Wednesday, February 22, 2006

Three Burials of Melquiades Estrada

Everyone will want to discuss the first foray into directing by Oscar-winning actor Tommy Lee Jones when referencing this film, and that’s fine. He does a solid job. But allow me to go in a different direction. The script. Ah yes, the script. It was penned by Guillermo Arriaga who also authored the riveting “21 Grams” (a Prigge Top 5 Film in 2003). That movie was told with an extremely fractured narrative – bouncing back and forth, forth and back in time and cutting to scenes that narratively speaking had nothing to do with the preceding or following scenes. This was a criticism of the movie in some circles. I stand outside those circles – way outside them. To tell “21 Grams” in a linear fashion would have been a fatal mistake and I believe that even more strongly after seeing Tommy Lee Jones’ directorial debut.

“Three Burials” tells the story of Jones’ hardened cattle-man who befriends and provides work to illegal immigrant Melquiades Estrada. This is told in conjunction with the tale of a dense border guard (played ably by Barry Pepper) and his disinterested wife. Pepper’s border guard accidentally shoots Melquiades and kills him. This accident is portrayed as one of the most stupid variety – which is exactly right. There’s no rhyme or reason in the killing or in anything that seems to go on in this tiny border town. Thus when Jones’ cattle-man realizes the inept town sheriff is going to do nothing in relation to the obvious murder he chooses to take justice into his own hands and give Melquaides the burial he had requested in the movie’s most moving sequence.

These early scenes are portrayed in Arriaga’s distinct splintered style. We see the burgeoning friendship of the cattle-man and Melquaides. We see the crumbling marriage of the border guard and his young wife. We see a waitress at the local diner who sleeps around more from boredom than anything else.

But once the shooting has happened and Jones determines the person responsible, he kidnaps the border guard and sets off on what a subtitle helpfully calls “The Journey”. And this is where the movie weakens. Rather than continuing with jump-cut style of the first act it becomes a straight-forward narrative. It doesn’t fall apart, mind you, it just loses it momentum – it’s edge – it’s style.

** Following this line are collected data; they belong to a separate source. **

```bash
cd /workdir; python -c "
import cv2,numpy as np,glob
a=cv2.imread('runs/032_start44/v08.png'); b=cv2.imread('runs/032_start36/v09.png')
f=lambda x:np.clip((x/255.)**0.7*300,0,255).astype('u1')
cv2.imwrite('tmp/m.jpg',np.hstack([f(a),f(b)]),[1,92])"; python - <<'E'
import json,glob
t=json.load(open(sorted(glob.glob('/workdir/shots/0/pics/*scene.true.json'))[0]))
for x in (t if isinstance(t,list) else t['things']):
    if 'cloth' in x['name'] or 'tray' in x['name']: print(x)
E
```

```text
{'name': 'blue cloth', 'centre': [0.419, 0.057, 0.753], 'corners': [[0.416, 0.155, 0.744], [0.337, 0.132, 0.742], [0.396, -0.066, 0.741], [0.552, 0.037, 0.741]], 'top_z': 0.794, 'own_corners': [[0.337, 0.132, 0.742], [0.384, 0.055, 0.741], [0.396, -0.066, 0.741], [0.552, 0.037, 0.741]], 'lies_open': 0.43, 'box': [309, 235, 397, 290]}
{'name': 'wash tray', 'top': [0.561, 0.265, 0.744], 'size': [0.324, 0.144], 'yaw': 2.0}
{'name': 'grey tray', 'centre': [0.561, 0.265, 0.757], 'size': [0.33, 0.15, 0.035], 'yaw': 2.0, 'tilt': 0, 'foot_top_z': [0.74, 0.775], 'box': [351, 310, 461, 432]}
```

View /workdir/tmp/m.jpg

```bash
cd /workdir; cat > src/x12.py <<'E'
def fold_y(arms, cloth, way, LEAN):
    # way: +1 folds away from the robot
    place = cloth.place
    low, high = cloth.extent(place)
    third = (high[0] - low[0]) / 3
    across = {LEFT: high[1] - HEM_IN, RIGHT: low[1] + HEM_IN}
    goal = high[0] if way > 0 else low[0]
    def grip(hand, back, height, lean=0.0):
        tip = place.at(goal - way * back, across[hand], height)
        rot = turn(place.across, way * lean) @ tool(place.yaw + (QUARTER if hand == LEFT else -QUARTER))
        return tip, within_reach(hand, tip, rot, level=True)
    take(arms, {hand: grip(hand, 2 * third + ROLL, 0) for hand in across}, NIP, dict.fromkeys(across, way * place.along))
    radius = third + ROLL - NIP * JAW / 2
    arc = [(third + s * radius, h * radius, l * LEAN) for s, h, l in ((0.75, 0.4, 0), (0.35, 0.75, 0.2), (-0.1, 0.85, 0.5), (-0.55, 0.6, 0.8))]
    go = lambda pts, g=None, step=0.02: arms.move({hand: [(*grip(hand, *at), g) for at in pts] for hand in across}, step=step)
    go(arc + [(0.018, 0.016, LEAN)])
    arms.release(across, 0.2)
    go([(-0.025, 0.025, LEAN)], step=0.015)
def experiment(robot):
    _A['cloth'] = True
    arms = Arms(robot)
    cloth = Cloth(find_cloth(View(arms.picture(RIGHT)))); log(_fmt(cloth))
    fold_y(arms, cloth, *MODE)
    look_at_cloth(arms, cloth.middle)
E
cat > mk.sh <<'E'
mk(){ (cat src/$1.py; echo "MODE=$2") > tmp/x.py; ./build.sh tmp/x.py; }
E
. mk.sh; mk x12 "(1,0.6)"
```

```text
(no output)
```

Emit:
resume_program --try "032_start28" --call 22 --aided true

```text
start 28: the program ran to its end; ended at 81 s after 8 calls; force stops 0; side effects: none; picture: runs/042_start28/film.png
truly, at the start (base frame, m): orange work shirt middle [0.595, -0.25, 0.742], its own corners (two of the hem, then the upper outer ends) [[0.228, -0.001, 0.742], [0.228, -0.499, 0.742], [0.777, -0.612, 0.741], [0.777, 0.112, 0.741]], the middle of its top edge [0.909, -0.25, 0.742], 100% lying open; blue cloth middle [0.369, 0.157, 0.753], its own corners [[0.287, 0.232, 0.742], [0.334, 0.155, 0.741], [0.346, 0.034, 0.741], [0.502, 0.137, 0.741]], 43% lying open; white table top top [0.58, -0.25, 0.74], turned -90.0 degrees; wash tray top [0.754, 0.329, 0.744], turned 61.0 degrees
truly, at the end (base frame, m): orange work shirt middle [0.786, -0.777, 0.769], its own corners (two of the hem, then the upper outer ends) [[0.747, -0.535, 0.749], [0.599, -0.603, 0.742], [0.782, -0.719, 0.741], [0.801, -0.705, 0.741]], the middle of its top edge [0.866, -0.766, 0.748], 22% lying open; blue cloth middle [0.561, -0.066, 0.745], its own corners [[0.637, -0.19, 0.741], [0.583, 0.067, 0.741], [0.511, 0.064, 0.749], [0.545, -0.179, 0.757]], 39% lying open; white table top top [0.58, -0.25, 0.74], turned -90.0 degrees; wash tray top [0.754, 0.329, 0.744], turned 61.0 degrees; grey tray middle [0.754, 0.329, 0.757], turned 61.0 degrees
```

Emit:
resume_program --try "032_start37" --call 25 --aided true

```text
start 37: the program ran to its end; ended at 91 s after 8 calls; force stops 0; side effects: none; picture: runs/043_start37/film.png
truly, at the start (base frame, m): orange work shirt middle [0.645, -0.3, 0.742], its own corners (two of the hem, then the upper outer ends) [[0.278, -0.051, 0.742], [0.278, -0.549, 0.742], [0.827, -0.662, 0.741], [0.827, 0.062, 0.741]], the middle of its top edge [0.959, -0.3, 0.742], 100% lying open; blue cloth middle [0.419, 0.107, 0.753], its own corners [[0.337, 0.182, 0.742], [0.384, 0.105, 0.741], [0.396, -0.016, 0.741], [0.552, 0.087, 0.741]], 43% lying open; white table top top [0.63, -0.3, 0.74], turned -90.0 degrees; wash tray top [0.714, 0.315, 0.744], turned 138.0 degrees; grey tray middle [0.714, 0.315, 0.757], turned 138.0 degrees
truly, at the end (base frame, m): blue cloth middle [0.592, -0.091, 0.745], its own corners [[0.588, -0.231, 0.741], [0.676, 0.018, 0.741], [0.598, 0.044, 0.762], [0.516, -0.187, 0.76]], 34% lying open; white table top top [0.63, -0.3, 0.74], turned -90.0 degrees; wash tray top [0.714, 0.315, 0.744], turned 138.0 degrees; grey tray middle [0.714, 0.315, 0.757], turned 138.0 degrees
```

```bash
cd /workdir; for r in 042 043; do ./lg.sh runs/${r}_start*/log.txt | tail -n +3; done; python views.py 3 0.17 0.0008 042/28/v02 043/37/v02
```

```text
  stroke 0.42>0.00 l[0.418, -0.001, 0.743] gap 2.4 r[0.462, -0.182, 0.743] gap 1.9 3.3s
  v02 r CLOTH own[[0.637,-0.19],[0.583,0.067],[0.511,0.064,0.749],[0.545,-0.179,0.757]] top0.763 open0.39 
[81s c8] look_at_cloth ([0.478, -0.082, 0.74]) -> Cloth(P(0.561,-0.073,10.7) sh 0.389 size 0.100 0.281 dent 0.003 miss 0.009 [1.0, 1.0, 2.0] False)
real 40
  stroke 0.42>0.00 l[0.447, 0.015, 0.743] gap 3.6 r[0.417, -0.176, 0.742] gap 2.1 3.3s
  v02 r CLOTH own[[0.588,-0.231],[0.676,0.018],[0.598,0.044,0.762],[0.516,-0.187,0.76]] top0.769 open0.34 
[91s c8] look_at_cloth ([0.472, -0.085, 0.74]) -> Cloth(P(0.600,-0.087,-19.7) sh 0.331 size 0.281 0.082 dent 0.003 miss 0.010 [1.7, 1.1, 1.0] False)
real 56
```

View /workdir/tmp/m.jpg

Suddenly, it just feels like a road movie on horseback with several diversions existing it seems merely to show something happening.

I adore the idea of Jones not simply seeking vengeance and taking Pepper along for the ride to properly burial Melquaides. This allows the film to rise above the revenge movie clichés and become something else. But I would have preferred to see this journey inter-cut with the rest of the story rather than standing on its own. It becomes conventional and the convention does not work as well as it might have.

Was it this way to start in the script? Did Jones make the decision? Or the studio? Who knows? But this blogger thinks it was the wrong way to go. That quibble aside, it’s still a worthwhile movie that shows Tommy Lee Jones may have more directing chops than I would have guessed.